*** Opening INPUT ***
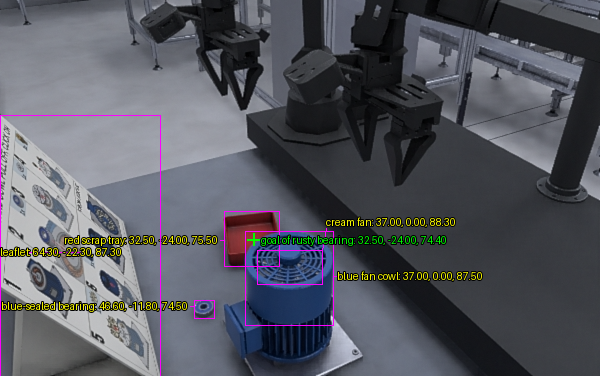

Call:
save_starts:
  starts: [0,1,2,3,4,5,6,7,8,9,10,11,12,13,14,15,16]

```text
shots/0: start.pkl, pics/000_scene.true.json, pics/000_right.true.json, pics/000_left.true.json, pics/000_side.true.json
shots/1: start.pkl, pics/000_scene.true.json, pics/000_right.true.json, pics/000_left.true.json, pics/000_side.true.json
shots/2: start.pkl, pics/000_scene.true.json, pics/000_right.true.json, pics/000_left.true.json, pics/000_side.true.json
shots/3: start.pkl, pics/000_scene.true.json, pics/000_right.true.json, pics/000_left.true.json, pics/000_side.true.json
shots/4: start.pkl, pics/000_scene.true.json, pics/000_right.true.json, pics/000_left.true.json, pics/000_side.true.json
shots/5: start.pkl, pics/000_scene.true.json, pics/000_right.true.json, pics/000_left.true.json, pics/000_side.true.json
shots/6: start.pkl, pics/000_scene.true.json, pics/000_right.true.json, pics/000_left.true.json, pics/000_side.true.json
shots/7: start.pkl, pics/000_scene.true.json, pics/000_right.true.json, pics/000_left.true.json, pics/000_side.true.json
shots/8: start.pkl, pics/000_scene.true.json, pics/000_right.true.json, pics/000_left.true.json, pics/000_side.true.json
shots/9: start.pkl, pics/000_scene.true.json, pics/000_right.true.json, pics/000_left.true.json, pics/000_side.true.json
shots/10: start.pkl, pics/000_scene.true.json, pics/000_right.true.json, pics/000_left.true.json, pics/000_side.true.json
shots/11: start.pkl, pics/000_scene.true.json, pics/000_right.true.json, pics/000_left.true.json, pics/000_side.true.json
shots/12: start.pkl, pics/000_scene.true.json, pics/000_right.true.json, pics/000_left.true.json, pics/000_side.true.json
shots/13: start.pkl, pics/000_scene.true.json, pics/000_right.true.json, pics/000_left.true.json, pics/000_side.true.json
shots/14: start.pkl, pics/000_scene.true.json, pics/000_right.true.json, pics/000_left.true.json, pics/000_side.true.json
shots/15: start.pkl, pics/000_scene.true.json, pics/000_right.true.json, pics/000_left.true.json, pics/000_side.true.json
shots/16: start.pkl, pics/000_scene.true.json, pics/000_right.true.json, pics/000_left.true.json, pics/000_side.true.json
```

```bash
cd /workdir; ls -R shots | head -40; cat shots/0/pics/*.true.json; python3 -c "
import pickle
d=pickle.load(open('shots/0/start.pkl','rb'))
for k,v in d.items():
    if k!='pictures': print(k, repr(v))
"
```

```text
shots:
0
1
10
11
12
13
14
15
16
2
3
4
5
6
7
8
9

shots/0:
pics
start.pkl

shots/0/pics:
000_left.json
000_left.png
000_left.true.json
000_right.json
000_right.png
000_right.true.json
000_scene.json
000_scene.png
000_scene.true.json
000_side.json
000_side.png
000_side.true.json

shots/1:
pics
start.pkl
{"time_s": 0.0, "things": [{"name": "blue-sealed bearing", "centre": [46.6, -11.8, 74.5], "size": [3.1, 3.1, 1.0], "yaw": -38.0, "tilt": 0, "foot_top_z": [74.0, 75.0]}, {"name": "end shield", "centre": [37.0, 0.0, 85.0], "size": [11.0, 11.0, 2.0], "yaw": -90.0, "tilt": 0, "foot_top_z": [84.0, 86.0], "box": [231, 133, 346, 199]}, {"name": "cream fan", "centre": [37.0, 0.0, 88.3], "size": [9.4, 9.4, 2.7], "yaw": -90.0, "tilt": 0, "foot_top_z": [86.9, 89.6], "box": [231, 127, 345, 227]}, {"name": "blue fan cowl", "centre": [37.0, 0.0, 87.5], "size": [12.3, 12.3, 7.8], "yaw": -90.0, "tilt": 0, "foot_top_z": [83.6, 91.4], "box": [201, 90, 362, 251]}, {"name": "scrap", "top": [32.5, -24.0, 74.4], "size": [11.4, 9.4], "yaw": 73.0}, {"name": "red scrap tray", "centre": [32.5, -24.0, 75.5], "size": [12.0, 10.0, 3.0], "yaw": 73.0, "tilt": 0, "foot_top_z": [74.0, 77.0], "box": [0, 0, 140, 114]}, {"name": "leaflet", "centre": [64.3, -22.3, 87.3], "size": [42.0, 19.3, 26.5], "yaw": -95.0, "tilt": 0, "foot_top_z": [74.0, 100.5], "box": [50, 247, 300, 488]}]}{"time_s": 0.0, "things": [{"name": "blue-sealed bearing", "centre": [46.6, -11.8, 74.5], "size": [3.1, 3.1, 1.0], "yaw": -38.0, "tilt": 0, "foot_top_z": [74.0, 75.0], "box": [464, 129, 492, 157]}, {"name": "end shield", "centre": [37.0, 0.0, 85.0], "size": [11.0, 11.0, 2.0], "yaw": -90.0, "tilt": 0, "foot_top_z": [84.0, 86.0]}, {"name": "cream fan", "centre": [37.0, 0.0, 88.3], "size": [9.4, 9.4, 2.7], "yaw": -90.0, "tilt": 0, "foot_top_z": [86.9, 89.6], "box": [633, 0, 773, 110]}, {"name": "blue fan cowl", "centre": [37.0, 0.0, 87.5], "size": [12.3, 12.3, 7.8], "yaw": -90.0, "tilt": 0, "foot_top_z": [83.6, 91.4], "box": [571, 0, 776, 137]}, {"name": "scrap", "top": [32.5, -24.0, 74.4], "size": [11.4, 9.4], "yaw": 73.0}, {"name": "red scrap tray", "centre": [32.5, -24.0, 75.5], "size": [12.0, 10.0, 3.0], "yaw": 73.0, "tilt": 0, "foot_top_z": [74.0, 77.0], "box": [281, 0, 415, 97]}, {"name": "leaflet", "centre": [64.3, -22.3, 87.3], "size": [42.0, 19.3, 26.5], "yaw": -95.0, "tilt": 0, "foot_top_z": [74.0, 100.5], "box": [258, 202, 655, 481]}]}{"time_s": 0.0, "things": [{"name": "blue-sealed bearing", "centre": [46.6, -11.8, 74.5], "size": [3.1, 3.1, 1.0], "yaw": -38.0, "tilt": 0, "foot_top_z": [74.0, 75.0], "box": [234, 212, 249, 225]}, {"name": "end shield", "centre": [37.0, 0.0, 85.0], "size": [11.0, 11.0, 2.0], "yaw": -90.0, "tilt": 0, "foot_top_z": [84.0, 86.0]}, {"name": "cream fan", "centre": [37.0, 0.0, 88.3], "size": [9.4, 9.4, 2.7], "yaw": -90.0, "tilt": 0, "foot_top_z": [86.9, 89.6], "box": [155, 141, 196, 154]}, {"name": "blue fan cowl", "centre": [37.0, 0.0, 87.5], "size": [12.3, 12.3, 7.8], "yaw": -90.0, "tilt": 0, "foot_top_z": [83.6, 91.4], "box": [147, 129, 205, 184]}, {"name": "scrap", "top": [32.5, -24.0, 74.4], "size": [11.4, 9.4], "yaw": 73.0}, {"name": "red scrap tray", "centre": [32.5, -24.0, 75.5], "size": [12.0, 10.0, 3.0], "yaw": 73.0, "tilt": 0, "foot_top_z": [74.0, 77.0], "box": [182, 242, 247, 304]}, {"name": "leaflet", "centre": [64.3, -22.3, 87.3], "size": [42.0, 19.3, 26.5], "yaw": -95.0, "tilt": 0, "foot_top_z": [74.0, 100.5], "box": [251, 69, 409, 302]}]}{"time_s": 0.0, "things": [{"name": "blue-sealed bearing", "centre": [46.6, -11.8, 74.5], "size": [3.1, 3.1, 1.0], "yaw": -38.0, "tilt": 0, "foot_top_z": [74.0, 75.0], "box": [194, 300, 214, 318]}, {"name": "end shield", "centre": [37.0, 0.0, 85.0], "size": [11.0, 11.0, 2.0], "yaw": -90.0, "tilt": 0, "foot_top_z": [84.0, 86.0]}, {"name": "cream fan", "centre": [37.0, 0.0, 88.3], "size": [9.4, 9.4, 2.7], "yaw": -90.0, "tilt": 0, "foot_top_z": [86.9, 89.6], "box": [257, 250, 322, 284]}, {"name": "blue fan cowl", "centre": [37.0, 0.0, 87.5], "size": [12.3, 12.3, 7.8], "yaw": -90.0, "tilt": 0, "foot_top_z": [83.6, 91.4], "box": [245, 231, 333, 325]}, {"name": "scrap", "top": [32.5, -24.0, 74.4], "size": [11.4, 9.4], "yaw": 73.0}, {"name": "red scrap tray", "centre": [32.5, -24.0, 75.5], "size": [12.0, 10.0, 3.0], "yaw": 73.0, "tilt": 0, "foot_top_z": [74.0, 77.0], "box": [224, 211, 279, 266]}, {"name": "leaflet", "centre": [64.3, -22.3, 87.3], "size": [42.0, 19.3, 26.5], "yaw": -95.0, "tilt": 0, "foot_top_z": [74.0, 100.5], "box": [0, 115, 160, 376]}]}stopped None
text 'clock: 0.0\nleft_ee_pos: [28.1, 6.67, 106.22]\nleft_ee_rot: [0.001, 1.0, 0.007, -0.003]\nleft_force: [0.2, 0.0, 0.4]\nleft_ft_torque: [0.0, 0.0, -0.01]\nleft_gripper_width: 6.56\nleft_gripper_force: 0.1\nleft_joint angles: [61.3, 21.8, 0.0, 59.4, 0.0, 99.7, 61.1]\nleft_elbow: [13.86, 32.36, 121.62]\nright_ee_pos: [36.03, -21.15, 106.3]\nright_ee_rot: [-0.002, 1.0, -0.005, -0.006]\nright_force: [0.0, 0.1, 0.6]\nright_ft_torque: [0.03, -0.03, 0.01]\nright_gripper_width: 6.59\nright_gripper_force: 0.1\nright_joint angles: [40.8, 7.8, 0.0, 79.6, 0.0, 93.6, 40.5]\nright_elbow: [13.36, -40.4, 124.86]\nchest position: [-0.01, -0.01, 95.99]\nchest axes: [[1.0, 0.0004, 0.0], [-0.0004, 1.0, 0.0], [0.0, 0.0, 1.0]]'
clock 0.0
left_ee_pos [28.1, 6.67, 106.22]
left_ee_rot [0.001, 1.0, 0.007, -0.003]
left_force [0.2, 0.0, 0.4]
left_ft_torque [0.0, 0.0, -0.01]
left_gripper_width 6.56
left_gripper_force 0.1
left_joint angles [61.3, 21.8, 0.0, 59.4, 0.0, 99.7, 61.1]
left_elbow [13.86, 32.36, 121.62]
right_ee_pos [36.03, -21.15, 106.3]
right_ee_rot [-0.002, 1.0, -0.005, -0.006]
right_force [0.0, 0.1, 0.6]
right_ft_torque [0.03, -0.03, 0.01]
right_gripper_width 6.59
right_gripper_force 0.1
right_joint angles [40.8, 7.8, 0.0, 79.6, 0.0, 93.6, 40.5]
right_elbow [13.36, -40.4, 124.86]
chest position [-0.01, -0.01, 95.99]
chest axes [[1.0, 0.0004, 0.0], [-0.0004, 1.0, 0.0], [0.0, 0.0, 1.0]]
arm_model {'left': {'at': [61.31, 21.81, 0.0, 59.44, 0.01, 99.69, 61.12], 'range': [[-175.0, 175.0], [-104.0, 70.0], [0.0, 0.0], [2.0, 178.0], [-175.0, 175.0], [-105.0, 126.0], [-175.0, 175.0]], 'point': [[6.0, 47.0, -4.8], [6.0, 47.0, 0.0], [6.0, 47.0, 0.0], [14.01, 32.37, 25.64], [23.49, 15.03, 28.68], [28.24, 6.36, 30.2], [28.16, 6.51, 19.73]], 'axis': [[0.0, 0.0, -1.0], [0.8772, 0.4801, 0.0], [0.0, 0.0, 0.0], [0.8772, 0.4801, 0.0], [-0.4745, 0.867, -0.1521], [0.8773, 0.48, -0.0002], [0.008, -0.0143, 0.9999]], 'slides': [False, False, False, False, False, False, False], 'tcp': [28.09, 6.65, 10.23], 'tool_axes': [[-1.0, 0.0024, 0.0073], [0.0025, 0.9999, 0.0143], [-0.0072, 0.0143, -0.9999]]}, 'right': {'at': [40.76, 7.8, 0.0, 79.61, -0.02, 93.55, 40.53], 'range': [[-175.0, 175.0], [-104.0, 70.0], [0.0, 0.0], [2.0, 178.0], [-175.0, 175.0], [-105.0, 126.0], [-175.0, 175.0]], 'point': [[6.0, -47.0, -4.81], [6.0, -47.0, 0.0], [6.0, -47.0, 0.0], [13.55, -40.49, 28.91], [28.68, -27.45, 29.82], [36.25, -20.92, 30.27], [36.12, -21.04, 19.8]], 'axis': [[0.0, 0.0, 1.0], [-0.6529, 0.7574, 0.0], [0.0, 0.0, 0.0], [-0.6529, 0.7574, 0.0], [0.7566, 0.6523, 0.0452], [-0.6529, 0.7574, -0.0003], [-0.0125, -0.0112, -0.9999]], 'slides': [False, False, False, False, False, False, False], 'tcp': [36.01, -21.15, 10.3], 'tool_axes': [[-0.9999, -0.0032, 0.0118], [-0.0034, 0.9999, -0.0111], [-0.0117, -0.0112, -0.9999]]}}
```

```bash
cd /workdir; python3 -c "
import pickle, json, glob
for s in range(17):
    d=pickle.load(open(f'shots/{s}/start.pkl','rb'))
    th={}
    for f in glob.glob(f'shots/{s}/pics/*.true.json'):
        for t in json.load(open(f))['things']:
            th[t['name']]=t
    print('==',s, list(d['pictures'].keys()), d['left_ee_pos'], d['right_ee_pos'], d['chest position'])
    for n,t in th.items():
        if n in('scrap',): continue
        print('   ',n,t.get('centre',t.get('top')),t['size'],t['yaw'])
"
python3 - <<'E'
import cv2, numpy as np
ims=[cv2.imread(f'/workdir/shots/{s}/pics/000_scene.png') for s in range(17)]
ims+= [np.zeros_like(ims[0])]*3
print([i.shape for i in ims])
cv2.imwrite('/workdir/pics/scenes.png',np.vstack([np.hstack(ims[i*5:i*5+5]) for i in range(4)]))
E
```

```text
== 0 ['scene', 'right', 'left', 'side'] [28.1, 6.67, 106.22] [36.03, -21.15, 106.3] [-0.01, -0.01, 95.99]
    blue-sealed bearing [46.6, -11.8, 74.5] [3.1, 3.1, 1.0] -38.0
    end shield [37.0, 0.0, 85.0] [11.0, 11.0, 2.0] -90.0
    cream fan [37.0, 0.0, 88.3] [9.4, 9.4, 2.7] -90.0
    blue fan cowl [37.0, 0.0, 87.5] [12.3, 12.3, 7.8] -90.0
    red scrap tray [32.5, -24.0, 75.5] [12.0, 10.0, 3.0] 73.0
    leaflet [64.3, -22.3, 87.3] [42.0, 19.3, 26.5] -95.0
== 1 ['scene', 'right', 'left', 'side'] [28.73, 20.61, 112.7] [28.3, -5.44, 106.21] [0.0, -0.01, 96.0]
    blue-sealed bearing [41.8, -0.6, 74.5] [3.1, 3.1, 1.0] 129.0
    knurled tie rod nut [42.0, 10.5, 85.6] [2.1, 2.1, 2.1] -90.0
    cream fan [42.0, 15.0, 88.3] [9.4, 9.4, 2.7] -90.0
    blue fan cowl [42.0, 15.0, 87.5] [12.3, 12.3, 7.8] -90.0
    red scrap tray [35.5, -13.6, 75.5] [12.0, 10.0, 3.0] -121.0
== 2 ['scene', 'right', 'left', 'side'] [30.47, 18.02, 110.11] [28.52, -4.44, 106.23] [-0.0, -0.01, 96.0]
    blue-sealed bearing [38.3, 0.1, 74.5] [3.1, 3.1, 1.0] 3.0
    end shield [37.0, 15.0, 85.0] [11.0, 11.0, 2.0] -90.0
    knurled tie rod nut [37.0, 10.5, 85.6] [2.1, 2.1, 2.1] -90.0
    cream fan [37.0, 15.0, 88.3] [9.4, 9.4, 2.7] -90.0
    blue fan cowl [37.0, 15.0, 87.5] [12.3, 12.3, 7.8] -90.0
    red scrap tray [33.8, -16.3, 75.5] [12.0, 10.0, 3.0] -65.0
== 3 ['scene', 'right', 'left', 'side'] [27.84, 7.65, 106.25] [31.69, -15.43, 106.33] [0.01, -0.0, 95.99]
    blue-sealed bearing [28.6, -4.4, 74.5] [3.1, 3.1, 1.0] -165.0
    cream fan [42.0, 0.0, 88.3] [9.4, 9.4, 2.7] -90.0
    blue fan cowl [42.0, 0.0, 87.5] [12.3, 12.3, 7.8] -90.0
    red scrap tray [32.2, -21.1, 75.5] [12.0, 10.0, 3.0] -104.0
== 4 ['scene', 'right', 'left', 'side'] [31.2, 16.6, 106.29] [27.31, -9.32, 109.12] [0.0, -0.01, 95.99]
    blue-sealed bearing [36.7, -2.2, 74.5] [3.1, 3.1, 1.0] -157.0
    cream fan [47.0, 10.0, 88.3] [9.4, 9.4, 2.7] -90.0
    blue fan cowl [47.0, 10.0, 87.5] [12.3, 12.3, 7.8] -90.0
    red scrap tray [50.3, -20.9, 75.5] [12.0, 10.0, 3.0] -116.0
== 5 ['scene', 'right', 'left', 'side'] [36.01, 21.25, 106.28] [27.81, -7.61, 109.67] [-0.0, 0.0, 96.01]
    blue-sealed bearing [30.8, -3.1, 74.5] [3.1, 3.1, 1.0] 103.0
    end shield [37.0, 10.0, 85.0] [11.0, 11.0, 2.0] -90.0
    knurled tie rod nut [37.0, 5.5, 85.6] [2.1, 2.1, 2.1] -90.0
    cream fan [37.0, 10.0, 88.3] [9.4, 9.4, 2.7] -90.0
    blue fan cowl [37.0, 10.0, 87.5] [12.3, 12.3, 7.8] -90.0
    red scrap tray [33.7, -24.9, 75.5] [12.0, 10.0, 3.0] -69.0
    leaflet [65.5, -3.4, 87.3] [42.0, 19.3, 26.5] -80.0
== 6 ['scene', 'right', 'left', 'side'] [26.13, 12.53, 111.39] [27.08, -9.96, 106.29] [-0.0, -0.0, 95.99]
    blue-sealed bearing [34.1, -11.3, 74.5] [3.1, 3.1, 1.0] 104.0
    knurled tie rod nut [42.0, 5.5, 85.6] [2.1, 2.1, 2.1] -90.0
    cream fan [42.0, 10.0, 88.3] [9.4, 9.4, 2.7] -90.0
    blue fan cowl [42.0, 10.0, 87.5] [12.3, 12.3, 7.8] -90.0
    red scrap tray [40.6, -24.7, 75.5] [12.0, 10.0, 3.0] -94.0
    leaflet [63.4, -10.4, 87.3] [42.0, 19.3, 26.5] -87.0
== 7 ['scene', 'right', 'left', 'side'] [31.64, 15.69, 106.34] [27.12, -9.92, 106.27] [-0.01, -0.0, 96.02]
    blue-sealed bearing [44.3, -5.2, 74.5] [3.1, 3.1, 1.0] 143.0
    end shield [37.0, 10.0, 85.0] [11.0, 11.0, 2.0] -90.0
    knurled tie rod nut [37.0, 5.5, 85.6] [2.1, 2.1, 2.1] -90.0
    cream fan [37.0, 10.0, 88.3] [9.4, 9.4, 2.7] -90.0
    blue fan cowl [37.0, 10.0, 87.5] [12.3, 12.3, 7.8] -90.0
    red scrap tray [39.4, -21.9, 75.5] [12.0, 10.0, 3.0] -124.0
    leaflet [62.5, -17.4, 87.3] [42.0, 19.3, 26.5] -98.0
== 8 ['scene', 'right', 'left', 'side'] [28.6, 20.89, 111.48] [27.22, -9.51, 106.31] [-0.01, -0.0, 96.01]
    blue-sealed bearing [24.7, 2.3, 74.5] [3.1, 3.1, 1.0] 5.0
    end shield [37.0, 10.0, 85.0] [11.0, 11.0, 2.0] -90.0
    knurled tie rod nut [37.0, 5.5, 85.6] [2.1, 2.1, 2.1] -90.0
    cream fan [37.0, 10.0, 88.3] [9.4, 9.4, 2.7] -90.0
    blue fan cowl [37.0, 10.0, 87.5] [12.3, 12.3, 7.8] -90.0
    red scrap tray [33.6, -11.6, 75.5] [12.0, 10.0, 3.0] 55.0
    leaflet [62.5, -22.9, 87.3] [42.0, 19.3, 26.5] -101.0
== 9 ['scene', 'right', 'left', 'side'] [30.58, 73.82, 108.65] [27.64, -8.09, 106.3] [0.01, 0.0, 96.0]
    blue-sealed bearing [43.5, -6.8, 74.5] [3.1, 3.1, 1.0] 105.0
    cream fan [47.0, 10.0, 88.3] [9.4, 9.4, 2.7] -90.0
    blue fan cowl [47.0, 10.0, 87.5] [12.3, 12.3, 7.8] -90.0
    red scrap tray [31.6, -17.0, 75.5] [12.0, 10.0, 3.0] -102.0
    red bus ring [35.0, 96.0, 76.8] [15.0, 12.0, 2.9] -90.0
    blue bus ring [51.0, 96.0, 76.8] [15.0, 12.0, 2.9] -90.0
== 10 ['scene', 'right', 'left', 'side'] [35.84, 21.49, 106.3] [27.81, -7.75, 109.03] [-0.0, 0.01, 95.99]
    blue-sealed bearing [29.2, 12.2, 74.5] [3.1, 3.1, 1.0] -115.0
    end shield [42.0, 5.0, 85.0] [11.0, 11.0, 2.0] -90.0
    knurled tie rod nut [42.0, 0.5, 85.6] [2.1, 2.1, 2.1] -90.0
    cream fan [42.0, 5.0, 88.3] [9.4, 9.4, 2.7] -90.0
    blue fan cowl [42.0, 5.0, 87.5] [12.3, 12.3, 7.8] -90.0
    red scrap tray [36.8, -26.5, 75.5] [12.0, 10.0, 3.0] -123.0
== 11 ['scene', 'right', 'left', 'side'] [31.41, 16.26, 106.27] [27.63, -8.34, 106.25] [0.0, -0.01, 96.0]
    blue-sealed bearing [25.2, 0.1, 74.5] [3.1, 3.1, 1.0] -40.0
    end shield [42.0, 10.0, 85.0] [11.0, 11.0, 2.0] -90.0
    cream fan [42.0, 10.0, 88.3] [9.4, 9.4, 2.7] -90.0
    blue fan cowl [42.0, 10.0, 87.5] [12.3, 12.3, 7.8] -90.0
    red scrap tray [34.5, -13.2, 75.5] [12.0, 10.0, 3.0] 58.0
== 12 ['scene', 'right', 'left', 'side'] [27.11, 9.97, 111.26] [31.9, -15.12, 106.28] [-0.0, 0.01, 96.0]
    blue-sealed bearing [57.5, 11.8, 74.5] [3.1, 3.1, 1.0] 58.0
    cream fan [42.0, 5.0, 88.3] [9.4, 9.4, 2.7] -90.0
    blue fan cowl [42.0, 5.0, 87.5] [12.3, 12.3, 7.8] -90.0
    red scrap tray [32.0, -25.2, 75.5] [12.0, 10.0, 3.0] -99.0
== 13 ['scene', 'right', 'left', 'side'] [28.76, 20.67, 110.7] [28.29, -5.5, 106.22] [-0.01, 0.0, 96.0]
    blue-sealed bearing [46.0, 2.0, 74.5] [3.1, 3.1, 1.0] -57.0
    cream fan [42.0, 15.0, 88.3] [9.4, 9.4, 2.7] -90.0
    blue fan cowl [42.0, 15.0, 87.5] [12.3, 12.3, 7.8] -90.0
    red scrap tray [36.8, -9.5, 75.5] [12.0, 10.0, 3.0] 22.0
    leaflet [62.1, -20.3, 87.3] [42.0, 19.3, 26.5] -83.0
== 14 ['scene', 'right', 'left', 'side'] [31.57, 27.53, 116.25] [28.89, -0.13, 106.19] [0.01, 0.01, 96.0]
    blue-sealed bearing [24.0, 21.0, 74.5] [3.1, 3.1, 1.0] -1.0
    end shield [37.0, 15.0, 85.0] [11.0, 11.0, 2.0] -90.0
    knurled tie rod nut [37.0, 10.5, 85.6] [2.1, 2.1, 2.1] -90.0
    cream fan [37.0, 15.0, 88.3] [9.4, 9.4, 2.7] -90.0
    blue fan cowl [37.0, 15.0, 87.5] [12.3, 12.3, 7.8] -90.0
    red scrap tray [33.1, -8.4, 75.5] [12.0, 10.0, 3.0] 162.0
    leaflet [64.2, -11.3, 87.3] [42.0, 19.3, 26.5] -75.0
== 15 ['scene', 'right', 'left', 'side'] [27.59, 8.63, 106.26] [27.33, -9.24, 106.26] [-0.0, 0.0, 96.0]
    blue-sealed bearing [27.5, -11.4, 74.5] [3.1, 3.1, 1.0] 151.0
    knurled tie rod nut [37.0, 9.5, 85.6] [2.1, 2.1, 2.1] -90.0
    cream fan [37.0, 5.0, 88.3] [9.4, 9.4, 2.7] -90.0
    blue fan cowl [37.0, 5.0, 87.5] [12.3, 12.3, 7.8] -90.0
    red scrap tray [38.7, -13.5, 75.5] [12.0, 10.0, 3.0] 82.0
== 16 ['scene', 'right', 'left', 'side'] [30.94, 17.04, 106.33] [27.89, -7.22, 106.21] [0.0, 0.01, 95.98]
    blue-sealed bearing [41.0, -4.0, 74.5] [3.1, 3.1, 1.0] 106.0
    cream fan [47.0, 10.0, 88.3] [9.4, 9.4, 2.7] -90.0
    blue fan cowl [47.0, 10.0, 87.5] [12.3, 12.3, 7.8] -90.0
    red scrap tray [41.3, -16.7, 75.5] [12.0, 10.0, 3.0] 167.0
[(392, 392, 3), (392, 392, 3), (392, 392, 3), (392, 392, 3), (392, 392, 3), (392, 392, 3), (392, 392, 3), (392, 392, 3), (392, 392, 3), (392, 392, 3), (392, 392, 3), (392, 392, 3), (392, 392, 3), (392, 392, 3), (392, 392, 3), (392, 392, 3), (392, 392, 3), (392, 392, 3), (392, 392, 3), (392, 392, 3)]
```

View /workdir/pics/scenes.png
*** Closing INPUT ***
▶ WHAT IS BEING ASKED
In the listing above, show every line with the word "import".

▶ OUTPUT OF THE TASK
import pickle
import pickle, json, glob
import cv2, numpy as np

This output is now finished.